I wouldn’t really describe myself as a ‘filmmaker’ after making one documentary on Baba. However it is true that I have very high standards and living up to them was a big responsibility. After all, I am my father’s son. He was a perfectionist and so am I. It took me six months to edit a one-hour film simply because I was striving to do the best possible job with the material I had in hand. 

Before you got into films you have ‘dabbled’ in fashion designing, worked with HMV[11],  and now you are a most absorbing and prolific writer. Personally, I have always admired your painting (which I seldom see you do now). And I know you have mesmerised your college events with your singing. Which of these is your natural calling?

All of them unfortunately, which is why I didn’t know which one I should follow. As a result I have been a ‘dabbler’ — to use your own word. You could accuse me of being a dilettante but as I said before, I have high standards. So whatever I did, it was with all my heart and soul. 

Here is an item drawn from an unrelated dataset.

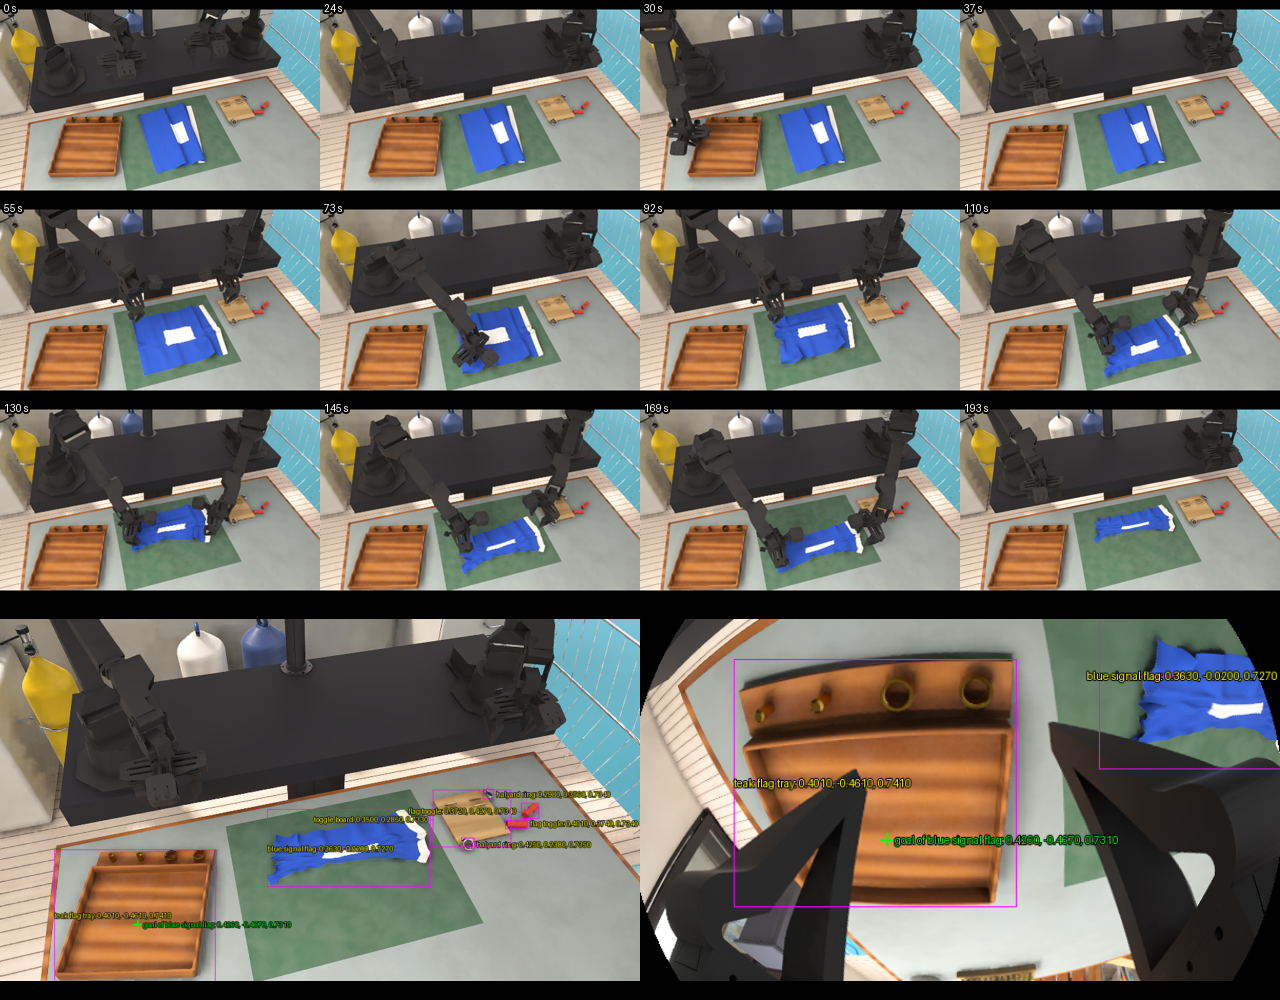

Tell me about the joys and woes of assisting Shyam Benegal.

 That is impossible to describe as one question in an interview. It would be an entire interview! You can, however, get some answers in my book.

Which of the film stars of Bimal Roy’s team have you been closest to?

None. Because I was not even eleven when Baba passed away. But we did keep in touch with Yusuf Uncle. He was incomparable.

What difference in the work culture or cinematic ethics have you noticed between these two legends? 

Baba and Shyam? I can only judge Baba from his films, but I worked with Shyam. It’s a difficult question to answer.

Please tell us about Uttama, Papri, Roopu, Sharmistha (Buri?), Aloka – essentially, about the extended Family of Bimal Roy?

That’s what all of them were and are: Family. One accepts and embraces them as they are.

What led you to the Ramblings which has been described as ‘social document of our times’?

My Facebook friends led me to Ramblings. They drove me mad demanding a book. I did it more to oblige them and make them stop making demands.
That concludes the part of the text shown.